Vibrating a long spring with a succession of pulses with a frequency of 50hz produces adjecent nodes that are separated by 3.5cm. What is the velocity of the longitudinal waves formed?
f*lambda=v
nodes are at successive half wavelengths...
f*7.0cm=speed
solve for speed, f=50 hz
velocity = lamda * fequency
v= (.035)*(50)
v= 1.75 m/s
To find the velocity of the longitudinal waves formed, we can use the formula:
v = f * λ
where:
v = velocity of the wave
f = frequency of the wave
λ = wavelength of the wave
In this case, the frequency of the pulses is given as 50 Hz. We need to find the wavelength of the wave to calculate the velocity.

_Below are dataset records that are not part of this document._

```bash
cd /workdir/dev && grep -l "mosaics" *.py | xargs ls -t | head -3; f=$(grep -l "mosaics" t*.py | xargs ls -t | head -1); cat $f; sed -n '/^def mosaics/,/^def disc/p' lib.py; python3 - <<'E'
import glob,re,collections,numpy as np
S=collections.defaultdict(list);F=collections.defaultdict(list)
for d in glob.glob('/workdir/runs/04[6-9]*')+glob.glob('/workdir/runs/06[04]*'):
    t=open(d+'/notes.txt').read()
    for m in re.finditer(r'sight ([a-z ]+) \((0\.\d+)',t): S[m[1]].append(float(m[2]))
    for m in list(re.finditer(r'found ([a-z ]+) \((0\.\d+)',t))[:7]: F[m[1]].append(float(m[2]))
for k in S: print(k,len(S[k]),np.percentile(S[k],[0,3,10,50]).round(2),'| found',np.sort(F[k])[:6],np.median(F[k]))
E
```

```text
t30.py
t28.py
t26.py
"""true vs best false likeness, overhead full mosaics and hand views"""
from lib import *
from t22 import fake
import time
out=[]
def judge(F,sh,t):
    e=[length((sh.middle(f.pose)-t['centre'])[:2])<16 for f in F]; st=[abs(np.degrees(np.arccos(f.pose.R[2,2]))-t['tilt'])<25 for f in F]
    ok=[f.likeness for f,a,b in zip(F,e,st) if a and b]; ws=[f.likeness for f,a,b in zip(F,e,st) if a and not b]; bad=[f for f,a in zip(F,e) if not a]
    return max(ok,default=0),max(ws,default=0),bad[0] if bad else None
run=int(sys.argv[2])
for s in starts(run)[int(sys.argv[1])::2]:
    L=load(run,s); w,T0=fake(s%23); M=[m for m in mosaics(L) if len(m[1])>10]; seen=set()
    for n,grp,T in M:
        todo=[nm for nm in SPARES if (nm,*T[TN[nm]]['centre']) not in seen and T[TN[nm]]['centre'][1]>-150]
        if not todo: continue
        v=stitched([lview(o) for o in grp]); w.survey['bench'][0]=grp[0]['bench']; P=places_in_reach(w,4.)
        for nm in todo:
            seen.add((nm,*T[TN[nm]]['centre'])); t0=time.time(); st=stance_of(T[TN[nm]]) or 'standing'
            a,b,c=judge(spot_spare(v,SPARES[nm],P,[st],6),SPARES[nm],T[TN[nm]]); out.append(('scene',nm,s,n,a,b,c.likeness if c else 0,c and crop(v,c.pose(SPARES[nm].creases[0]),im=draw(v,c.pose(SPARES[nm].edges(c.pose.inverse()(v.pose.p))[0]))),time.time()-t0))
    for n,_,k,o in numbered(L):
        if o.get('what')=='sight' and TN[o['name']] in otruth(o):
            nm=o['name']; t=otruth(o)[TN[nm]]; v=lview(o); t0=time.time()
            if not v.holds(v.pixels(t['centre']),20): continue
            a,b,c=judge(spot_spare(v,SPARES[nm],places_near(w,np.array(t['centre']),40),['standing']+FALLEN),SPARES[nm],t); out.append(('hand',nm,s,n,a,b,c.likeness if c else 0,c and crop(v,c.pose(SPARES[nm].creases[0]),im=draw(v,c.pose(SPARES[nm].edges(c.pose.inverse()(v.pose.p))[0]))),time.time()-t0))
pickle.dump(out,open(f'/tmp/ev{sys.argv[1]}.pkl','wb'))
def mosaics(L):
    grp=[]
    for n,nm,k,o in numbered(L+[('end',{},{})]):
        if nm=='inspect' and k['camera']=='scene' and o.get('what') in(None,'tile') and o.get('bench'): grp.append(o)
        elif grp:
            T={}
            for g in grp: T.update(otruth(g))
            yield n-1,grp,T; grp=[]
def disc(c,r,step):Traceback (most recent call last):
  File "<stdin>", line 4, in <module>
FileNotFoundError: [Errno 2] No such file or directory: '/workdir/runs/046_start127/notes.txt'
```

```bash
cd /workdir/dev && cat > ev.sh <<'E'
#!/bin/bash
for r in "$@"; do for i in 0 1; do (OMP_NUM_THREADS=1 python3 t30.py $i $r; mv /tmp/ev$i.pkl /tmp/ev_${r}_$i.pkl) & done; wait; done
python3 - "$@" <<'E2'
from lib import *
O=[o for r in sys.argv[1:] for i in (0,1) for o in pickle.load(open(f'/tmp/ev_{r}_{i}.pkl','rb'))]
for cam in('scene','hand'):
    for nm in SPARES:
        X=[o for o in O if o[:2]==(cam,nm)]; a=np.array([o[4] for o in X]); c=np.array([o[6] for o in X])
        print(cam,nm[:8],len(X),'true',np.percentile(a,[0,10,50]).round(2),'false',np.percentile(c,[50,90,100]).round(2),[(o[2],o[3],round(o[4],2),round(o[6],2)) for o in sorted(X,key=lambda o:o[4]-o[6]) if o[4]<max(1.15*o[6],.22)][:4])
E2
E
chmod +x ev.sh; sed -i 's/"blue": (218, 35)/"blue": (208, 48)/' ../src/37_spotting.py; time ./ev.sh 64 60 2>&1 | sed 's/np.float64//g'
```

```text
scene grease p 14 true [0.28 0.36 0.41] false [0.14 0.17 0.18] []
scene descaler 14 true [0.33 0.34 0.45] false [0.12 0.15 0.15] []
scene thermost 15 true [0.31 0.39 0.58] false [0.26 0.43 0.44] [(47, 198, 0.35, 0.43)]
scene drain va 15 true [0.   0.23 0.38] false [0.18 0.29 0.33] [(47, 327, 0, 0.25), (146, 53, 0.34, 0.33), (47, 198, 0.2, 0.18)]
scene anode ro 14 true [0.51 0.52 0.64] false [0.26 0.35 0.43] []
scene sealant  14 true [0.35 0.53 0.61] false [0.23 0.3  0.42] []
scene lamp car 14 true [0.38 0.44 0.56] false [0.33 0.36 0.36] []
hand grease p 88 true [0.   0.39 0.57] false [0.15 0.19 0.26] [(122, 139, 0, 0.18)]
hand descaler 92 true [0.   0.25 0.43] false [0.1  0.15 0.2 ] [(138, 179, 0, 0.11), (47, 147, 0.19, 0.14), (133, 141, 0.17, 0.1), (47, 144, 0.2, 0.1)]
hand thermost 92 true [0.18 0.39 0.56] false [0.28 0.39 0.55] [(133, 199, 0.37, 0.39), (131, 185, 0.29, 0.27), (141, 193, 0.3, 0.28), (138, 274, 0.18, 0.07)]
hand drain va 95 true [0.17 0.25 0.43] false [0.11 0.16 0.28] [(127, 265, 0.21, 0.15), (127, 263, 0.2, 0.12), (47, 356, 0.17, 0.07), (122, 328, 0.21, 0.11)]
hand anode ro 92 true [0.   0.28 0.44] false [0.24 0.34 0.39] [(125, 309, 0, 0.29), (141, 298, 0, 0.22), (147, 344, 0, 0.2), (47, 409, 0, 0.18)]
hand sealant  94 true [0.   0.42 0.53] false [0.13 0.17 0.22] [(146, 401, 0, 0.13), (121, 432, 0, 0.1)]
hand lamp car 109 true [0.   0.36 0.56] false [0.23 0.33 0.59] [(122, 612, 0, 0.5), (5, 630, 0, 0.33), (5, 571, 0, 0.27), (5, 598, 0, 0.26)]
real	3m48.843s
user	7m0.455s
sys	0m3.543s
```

The distance between adjacent nodes is equal to half the wavelength (λ/2). In this case, it is given as 3.5 cm.
So, λ/2 = 3.5 cm
To find the wavelength itself, we multiply both sides of the equation by 2:
λ = 2 * 3.5 cm
λ = 7 cm
Now we have the frequency (f = 50 Hz) and the wavelength (λ = 7 cm). We can substitute these values into the velocity formula to find the velocity (v):
v = f * λ
v = 50 Hz * 7 cm
To calculate the velocity, we need to ensure that the units are consistent. The wavelength is currently in centimeters, but it's usually more convenient to work with meters when dealing with waves. So, let's convert centimeters to meters:
1 cm = 0.01 m
λ = 7 cm * 0.01 m/cm
λ = 0.07 m
Now we can calculate the velocity:
v = 50 Hz * 0.07 m
v ≈ 3.5 m/s
Therefore, the velocity of the longitudinal waves formed by vibrating the spring with a succession of pulses at a frequency of 50 Hz is approximately 3.5 m/s.